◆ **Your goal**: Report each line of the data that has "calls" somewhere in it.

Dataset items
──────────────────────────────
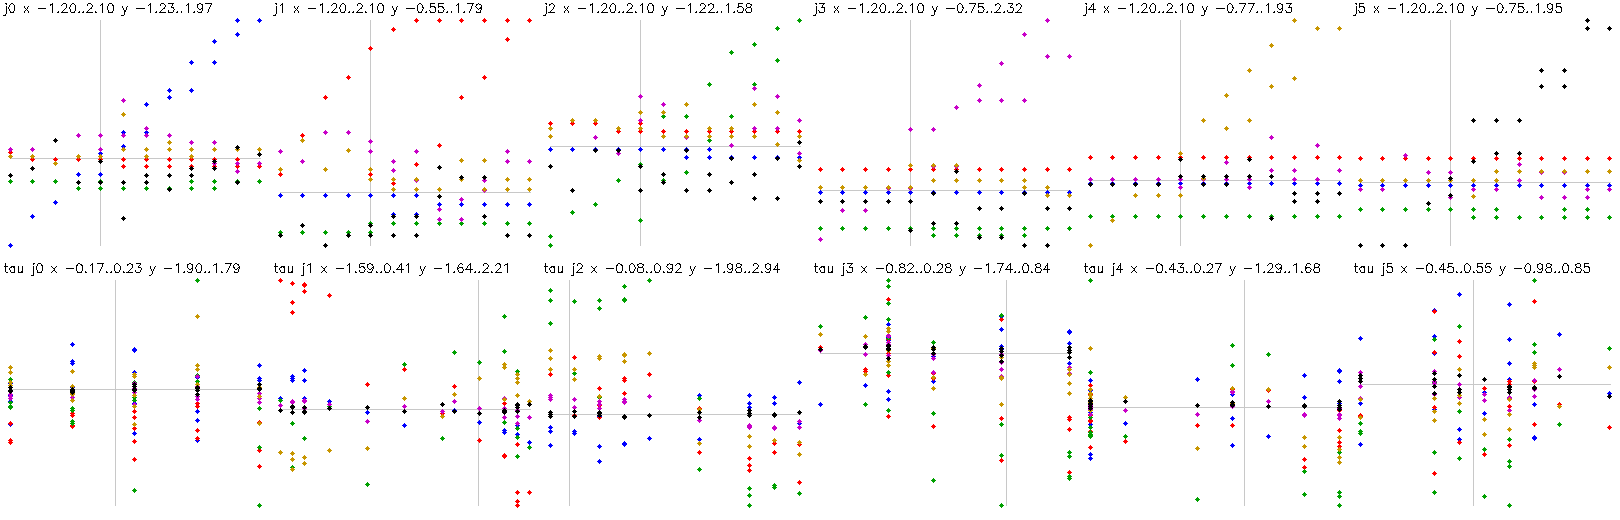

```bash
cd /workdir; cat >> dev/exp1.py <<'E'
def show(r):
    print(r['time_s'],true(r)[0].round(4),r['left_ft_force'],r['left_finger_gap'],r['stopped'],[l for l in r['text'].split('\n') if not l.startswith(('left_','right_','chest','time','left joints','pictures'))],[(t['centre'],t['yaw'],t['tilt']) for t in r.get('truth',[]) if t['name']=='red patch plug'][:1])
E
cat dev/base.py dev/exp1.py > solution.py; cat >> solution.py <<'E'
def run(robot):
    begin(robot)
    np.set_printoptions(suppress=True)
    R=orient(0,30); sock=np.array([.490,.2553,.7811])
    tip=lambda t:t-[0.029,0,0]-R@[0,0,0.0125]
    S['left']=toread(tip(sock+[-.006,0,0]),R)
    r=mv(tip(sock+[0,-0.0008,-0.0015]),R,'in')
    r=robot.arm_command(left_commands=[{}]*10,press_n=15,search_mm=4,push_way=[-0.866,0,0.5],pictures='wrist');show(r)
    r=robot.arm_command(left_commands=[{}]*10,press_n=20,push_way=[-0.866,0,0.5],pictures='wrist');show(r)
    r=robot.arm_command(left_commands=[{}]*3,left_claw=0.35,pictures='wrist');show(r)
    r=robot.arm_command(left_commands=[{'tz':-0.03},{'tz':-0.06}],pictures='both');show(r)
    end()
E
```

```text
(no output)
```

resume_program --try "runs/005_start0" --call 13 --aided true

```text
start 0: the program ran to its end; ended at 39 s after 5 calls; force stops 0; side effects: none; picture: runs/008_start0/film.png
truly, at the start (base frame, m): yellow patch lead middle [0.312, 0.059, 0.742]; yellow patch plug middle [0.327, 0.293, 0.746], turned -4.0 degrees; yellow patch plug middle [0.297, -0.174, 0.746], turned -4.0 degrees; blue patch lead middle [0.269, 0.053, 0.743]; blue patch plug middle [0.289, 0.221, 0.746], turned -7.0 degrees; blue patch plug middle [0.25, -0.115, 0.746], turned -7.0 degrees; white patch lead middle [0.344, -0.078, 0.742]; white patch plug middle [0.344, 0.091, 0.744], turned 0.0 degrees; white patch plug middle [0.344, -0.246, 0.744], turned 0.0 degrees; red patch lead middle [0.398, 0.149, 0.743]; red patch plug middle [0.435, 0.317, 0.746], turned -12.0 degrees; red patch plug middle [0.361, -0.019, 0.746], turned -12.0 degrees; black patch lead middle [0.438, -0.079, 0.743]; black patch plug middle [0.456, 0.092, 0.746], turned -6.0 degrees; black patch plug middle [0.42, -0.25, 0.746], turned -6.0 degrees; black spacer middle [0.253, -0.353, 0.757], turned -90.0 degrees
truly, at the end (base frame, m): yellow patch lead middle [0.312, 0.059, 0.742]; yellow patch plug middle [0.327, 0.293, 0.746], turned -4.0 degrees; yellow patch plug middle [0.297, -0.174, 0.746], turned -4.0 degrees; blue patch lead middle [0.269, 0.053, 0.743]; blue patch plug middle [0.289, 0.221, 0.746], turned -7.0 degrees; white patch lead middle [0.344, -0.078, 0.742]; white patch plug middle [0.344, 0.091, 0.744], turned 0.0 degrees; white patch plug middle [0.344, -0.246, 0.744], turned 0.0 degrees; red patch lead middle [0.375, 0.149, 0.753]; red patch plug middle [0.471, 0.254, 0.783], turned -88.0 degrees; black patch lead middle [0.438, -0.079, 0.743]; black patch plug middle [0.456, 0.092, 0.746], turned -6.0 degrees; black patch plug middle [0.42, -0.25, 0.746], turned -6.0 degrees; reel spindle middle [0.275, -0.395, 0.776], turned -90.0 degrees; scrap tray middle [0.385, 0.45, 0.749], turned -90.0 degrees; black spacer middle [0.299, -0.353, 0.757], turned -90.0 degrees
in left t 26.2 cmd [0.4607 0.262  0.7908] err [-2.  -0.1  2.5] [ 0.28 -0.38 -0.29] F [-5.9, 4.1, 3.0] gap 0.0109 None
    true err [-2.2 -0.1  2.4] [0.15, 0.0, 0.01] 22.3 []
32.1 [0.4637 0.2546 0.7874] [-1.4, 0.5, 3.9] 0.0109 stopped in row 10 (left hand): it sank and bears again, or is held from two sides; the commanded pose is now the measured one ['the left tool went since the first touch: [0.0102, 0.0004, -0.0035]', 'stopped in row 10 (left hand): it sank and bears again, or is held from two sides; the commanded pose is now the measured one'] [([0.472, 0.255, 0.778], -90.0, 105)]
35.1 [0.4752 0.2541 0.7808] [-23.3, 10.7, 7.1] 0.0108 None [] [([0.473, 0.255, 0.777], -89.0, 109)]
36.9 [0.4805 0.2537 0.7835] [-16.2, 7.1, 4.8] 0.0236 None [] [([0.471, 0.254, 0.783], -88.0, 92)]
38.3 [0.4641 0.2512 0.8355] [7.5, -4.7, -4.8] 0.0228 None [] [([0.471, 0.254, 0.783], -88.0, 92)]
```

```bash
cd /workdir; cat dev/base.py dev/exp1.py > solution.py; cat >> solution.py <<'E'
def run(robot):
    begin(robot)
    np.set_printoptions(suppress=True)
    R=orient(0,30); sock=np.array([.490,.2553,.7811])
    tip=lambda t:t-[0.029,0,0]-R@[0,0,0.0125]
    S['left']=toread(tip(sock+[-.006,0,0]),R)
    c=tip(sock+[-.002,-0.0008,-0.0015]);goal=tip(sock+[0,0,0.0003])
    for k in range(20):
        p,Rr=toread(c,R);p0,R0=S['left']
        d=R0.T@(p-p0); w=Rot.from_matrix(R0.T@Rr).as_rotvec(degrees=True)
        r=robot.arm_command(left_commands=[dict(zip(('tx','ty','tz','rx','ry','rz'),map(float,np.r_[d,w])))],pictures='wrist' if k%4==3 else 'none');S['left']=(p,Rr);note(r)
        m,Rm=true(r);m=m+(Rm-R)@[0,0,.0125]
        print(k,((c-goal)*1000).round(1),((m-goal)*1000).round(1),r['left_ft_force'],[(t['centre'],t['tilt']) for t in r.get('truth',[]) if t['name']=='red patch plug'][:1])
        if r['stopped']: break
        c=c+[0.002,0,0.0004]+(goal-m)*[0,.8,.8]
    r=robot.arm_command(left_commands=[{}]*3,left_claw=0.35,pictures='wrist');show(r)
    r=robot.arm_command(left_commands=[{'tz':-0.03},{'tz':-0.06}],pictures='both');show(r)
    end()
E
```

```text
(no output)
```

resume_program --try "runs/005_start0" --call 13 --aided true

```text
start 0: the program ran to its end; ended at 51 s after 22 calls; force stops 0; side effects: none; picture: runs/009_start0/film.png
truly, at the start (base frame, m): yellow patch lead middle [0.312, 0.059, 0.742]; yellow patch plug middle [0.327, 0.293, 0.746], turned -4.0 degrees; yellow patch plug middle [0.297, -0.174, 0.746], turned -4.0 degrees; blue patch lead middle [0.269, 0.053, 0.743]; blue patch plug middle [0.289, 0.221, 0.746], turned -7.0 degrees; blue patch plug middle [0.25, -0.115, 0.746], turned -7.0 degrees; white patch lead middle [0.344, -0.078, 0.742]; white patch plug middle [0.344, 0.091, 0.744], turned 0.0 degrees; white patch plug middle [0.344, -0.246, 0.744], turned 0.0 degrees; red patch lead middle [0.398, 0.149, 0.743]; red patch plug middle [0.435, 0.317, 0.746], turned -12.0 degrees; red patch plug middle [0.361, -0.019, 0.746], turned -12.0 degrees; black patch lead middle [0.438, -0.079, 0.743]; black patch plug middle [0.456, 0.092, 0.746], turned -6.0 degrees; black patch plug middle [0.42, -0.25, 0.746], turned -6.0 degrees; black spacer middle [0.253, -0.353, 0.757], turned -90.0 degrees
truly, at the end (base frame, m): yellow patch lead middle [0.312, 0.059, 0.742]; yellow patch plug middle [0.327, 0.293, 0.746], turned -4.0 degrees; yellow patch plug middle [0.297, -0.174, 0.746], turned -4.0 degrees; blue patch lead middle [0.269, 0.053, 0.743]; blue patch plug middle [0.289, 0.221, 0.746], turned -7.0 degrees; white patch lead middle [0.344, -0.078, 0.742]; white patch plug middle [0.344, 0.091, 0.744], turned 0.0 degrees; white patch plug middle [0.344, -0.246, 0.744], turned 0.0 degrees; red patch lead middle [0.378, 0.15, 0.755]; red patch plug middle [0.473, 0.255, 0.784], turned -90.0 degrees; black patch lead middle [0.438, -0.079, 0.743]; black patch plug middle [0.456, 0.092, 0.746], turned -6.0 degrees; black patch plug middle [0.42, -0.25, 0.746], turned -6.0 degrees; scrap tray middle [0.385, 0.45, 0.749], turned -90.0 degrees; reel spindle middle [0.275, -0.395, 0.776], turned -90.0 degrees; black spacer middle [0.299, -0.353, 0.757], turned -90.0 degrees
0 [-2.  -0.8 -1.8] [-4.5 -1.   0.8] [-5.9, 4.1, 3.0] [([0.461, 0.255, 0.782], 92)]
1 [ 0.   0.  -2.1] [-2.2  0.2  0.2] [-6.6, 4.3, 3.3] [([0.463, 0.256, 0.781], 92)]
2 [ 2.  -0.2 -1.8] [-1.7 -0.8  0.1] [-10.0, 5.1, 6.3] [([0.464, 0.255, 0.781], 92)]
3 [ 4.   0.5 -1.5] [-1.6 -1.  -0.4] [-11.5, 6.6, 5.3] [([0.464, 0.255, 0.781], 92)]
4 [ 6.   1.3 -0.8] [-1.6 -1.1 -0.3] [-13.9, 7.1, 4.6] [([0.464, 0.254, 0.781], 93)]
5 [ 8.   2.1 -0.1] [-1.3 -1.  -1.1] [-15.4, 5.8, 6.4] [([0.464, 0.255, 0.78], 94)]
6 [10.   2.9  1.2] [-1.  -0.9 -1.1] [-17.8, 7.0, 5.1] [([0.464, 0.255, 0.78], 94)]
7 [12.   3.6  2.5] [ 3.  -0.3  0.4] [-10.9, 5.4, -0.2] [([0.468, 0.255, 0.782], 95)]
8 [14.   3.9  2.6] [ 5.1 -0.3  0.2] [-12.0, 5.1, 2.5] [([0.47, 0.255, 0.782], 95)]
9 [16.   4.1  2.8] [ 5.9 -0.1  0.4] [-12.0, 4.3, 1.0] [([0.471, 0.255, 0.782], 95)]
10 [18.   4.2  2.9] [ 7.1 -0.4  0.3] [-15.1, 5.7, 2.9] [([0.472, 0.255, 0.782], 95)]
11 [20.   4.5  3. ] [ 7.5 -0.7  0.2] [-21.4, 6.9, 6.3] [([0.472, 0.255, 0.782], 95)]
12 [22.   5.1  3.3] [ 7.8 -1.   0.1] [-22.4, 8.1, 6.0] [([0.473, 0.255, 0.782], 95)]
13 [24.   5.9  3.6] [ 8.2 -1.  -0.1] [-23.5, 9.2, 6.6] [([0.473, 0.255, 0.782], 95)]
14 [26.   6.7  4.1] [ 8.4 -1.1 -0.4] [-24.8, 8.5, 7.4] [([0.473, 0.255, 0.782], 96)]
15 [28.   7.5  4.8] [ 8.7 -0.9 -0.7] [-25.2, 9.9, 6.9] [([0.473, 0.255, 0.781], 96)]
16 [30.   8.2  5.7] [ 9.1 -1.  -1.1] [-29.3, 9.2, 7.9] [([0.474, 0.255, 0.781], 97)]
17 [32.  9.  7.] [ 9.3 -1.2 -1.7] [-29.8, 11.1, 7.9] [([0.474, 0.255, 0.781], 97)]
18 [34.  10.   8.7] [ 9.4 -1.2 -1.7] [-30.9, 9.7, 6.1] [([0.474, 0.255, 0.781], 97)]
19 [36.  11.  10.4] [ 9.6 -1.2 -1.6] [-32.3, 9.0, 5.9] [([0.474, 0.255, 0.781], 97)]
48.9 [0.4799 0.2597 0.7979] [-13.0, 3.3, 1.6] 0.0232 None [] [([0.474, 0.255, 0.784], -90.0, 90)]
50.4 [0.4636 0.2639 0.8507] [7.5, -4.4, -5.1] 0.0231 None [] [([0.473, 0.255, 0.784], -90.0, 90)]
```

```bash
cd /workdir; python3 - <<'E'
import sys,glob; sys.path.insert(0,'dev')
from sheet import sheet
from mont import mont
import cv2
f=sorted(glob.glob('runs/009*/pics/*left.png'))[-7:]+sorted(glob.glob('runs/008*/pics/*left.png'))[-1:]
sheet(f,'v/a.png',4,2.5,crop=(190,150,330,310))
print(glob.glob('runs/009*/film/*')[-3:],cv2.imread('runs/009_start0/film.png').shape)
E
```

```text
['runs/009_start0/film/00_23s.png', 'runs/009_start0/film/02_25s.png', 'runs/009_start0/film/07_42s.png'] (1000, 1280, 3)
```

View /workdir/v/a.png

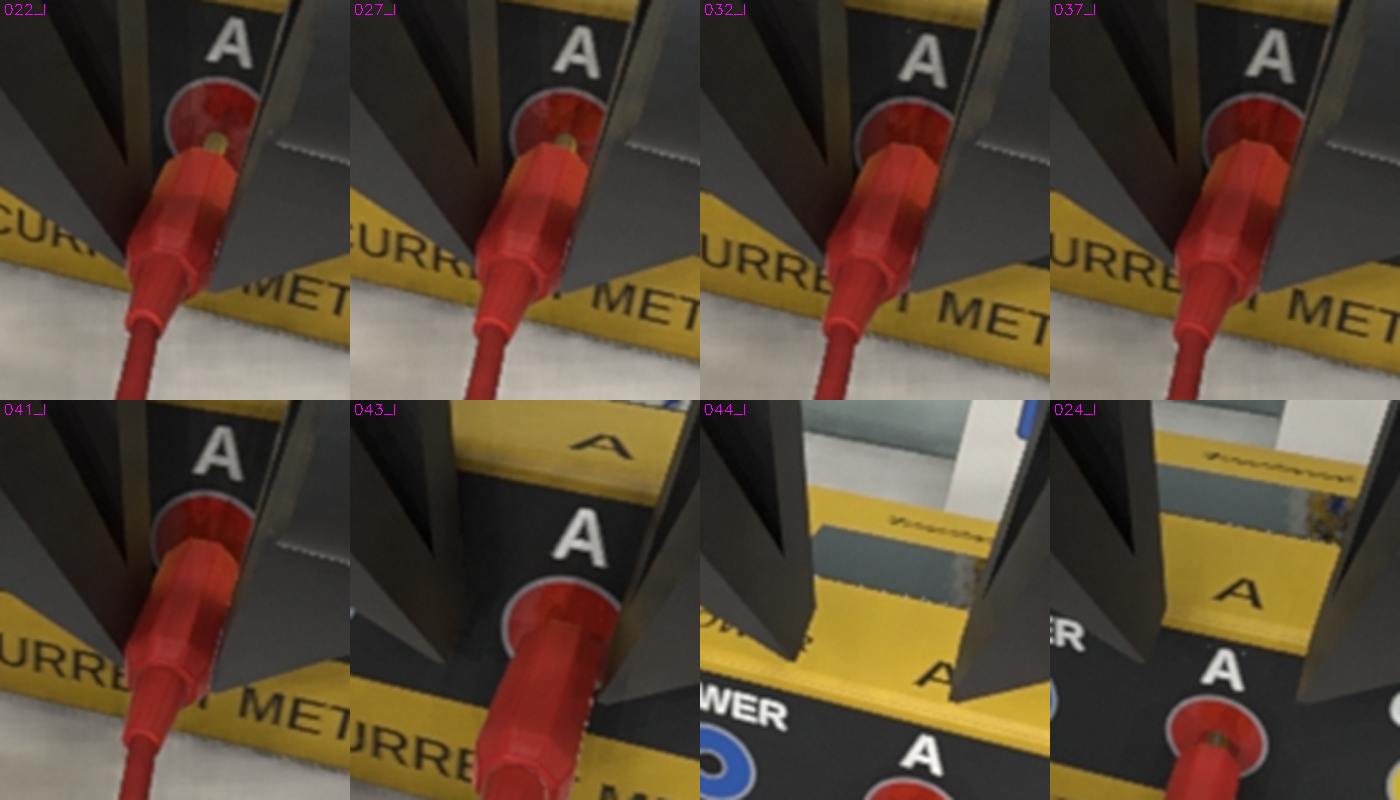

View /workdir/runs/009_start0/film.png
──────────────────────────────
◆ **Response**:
start 0: the program ran to its end; ended at 39 s after 5 calls; force stops 0; side effects: none; picture: runs/008_start0/film.png
start 0: the program ran to its end; ended at 51 s after 22 calls; force stops 0; side effects: none; picture: runs/009_start0/film.png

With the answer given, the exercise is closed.